Sabrina Ho looks to Macau art fairs and auctions to diversify economic climate far from casinos

As pressure grows on Macau to locate new reasons for revenue, scion of casino dynasty imagines a different future for that other SAR
Sabrina Ho Chiu-yeng is performing what she could to help Macau diversify. The 26-year-old daughter of Stanley Ho Hung-sun may be better known for gracing society and entertainment pages, in January she organised the very first Macau sales by China’s state-owned Poly Auction and then in November held her own annual hotel art fair, having already launched an exhibition to promote the job of young art graduates in September.

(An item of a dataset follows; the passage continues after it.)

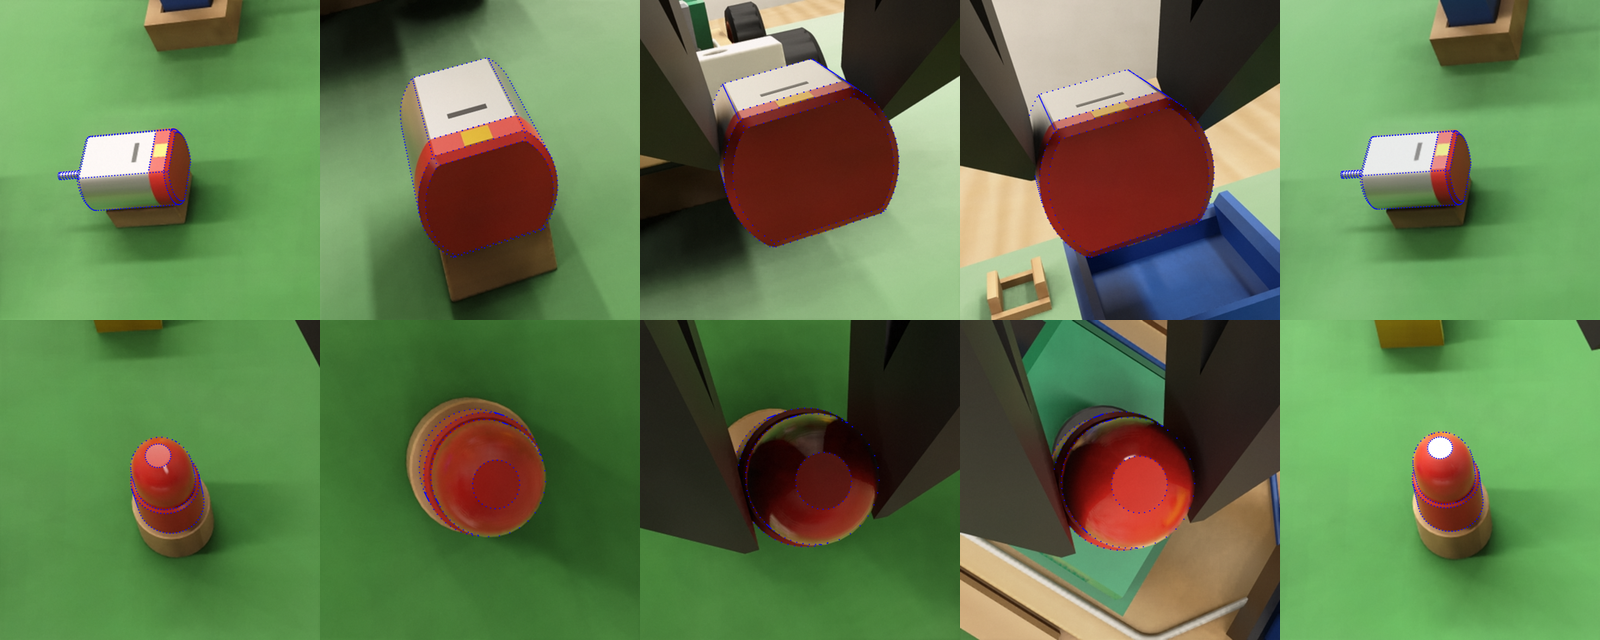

“Macau has been evolving,” she tells The Collector. “We don’t desire to rely just for the gaming industry. We’d like more families ahead in charge of holidays, we should boost our cultural and inventive industries.”
It is a politically correct view for that daughter of a casino magnate. Macau is in the cross hairs of Beijing’s fight against corruption and capital outflow. The central government started urging the location to quit its addiction to the gaming sector, the required taxes where spend on most public expenditures, back in the boom years, if the “build it and they will come” mentality ruled the casino industry. Today, mainland policies to discourage high rollers coupled with a slowing economy have raised pressure to locate new revenues.
Fundamental change may be slow ahead. Five casinos have opened since 2012 and more are stored on the best way, including two from branches from the Ho empire – the Grand Lisboa Palace, led by Ho’s mother, Angela Leong On-kei (Stanley’s so-called “fourth wife”), and MGM Cotai, headed by Sabrina ho‘s half-sister Pansy Ho Chiu-king.

So may be Sabrina’s cultural endeavours all slightly of soppy pr for that clan?
Well, China’s biggest auction house is treat­ing her seriously, and hopes her youthful energy and family connections might help it break into a whole new and wealthy market where no international house carries a presence. In return, Ho says, sherrrd like the auctions to help attract tourists as well as perhaps encourage the city’s 600,000 residents to formulate more of an interest in culture. Their bond, called Poly Auction Macau, is 51 percent properties of Poly and also the rest by Ho’s company, Chiu Yeng Culture.
Ho grew up encompassed by art and also other collectables properties of her parents but she’s a newcomer towards the auctions business. After graduating having an arts degree from the University of Hong Kong, in 2013, she labored on the branding and marketing side from the family’s hotel and property businesses. “But I prefer art and I asked Poly if I could work part time at their Hong Kong office, to learn about the auction world,” she says.